The idea that the response to 1929 worked because they broke the gold standard and that this somehow saved the institutions and the political system in the whole country from disaster.
It's hard to, I want to be very calm and just explain all the details, but it is so infuriating to look at the Great Depression and just be shocked that anyone thinks that that was a success, that you could ever in any possible means call that quote, unquote. It worked.
There's a reason why it's called the Great Depression, the great one.
And it didn't happen because of hard money. It happened when we lost hard money. And it was caused. The 1929 crash was explicitly caused by fiat, by the expansion of credit at a grueling pace.
It went from 100% to 300% in nine years.
We tripled the amount of debt to the amount of productive capacity that we had in nine years.
We over leveraged the ever loving hell out of the system and it was trying to correct.

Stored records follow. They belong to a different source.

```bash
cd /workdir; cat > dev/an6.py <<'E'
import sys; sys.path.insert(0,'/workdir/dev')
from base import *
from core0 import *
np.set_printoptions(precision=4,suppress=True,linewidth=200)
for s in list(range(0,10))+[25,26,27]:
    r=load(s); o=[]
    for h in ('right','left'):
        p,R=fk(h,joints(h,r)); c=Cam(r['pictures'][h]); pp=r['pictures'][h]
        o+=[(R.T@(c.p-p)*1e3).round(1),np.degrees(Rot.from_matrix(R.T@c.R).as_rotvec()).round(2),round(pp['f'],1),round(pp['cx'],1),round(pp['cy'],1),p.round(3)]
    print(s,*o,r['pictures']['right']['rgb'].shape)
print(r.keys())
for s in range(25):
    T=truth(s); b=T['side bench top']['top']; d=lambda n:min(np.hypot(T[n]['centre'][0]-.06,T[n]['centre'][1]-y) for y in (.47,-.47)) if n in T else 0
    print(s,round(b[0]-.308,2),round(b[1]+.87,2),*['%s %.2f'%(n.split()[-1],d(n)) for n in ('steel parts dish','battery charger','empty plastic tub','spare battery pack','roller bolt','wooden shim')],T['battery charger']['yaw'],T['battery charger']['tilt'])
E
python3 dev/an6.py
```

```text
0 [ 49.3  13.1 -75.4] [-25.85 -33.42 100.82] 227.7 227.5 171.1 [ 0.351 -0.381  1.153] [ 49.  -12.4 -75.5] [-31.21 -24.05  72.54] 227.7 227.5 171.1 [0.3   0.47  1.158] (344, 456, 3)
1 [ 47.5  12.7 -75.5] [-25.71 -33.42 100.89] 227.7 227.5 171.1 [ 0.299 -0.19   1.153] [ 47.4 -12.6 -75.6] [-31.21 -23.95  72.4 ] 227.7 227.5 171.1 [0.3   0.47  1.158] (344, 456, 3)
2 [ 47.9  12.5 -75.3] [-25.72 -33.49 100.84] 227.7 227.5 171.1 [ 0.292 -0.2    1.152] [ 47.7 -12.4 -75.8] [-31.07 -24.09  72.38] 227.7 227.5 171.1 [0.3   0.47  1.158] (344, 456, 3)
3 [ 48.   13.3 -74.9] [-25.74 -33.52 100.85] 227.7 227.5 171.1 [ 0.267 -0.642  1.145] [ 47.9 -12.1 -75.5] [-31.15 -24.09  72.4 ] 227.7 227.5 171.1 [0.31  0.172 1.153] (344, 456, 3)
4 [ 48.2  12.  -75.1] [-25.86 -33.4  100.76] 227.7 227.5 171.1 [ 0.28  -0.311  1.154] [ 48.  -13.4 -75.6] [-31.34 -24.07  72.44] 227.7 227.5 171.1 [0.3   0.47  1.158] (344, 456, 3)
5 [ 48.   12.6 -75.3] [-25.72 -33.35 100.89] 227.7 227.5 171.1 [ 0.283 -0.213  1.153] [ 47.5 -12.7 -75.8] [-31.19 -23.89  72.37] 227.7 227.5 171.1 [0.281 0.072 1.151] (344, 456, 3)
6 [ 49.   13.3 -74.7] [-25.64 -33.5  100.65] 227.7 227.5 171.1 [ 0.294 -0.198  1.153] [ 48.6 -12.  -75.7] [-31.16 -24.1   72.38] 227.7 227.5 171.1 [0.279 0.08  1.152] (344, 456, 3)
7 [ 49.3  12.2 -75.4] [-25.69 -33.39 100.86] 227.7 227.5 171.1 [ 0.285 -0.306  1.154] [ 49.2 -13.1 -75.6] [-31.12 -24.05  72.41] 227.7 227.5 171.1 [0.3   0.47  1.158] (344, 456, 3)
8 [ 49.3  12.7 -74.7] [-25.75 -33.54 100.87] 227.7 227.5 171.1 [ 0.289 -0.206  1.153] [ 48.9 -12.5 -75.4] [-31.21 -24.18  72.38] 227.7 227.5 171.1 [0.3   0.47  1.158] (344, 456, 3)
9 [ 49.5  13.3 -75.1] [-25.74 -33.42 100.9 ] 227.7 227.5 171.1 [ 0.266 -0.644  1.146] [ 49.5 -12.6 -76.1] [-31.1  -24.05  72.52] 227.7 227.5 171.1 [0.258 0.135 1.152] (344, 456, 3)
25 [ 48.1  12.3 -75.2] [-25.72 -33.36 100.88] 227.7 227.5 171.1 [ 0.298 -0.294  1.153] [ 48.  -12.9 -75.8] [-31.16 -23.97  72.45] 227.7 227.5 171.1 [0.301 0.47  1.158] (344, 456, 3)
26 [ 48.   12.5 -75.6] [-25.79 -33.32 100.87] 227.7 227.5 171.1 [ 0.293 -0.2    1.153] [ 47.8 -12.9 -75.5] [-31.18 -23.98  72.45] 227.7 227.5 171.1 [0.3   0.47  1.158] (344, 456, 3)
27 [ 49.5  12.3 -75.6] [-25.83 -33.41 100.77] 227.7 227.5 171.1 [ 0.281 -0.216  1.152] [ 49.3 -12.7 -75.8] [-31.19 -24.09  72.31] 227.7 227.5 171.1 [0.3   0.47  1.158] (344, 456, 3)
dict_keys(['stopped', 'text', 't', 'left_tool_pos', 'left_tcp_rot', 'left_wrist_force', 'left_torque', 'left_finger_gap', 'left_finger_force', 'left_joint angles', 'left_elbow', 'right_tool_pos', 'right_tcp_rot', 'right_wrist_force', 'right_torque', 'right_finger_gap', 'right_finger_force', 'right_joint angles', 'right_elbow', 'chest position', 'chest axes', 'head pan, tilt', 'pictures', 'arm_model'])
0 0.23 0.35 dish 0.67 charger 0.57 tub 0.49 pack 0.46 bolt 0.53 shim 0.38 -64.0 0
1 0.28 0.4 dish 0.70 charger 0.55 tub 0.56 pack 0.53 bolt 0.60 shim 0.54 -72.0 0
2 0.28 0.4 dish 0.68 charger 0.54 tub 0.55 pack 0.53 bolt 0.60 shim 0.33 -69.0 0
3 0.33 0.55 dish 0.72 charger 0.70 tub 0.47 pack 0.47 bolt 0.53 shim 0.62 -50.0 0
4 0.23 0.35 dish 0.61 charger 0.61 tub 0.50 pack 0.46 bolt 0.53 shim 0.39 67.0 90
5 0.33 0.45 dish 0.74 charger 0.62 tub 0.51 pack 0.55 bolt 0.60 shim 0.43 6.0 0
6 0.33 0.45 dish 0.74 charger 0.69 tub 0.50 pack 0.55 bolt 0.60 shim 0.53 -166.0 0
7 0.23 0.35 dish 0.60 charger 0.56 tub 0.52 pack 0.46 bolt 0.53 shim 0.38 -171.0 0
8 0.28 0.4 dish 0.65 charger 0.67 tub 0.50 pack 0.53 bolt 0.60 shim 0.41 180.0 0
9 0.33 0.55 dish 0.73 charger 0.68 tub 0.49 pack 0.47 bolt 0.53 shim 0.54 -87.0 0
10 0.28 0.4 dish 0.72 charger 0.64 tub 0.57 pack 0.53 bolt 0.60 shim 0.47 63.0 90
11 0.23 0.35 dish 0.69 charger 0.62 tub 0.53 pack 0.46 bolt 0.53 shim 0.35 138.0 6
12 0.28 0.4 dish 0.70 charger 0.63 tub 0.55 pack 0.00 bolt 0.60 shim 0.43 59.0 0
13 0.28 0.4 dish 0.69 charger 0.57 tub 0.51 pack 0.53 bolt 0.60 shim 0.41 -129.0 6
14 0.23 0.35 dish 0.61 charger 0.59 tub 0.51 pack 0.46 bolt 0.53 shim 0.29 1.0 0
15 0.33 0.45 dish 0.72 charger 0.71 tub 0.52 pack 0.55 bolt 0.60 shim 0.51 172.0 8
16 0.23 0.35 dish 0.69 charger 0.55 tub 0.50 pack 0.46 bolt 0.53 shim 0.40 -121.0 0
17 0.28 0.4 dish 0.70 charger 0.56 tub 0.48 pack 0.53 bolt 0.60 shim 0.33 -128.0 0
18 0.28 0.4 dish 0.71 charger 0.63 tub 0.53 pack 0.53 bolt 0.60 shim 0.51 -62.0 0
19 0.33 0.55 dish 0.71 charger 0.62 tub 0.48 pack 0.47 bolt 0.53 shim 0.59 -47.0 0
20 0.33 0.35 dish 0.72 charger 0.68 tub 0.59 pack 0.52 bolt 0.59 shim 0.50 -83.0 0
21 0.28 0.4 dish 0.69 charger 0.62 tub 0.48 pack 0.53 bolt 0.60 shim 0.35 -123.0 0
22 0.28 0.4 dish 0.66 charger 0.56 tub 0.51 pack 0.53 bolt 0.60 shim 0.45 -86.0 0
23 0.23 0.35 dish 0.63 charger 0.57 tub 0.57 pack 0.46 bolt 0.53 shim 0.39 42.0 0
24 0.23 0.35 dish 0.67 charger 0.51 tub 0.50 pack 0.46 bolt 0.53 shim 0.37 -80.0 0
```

[00:32:16] Speaker B: And shockingly, most of the things were back in balance within about 9 to 12 months. Until this entire break from any sense of genuine economic reality sent us into a vast and lengthy depression that lasted for a decade. And if we just want to look at the results, we don't even want to stop and just talk about how bad and how ridiculous all of the policies that got us there were. But just look at the results. You're looking at the worst results that have ever occurred.
They took a bunch of actions in 1930 and 1931. And what were the results 10 years of global economic depression, that's about as bad a report card as you can get. And it was literally only until after World War II. Remember, this economic depression sent us into a global war. Another one even bigger than the first one. So it wasn't just economic depression, it was economic depression plus the worst global war we've ever had, ever.
And only after, only after we finally stopped all of this shit did things recover. A lot of respect for Hugh and I really like a lot of what he put in this article and I love the perspective that he has in thinking about what the actual pricing of Bitcoin is and how to think about what, what the relationship to fiat is and how it is able to absorb
[00:33:47] Speaker A: or socialize these, these major events in the market.
[00:33:51] Speaker B: But to look at that and say, quote, unquote, it worked, and not realize the blatantly obvious truth that the course of events was because of those decisions.
Like you don't just. It's like, it's like I did 10 things and the results were this.
[00:34:08] Speaker A: Thank God I did those 10 things
[00:34:10] Speaker B: because the results would be worse.
No, no, they happen because of those things that you did.
To the very explicit opposition of the notion that printing enormous amounts of money and controlling the economy and micromanaging things and the insane, literally insane socialist policies of the Great Leap Forward that absolutely obliterated the economy and refused and was such a massive, unbelievable Burden that for 10 years we could not climb our way out of it because we kept getting beat to death with a hammer every time we tried to climb back up the ladder in total opposition of that. If we had just let it run its course and let the actual market signals play themselves out, we'd have been recovered by 1931. Everything would have been. The 300% imbalance would have simply been corrected and the US and global economy would be in a far, far better state and we would probably have over avoided World War II. The two very things mentioned in this piece that are the reluctant examples of Fiat working are actually two of Fiat's biggest and most profound failures.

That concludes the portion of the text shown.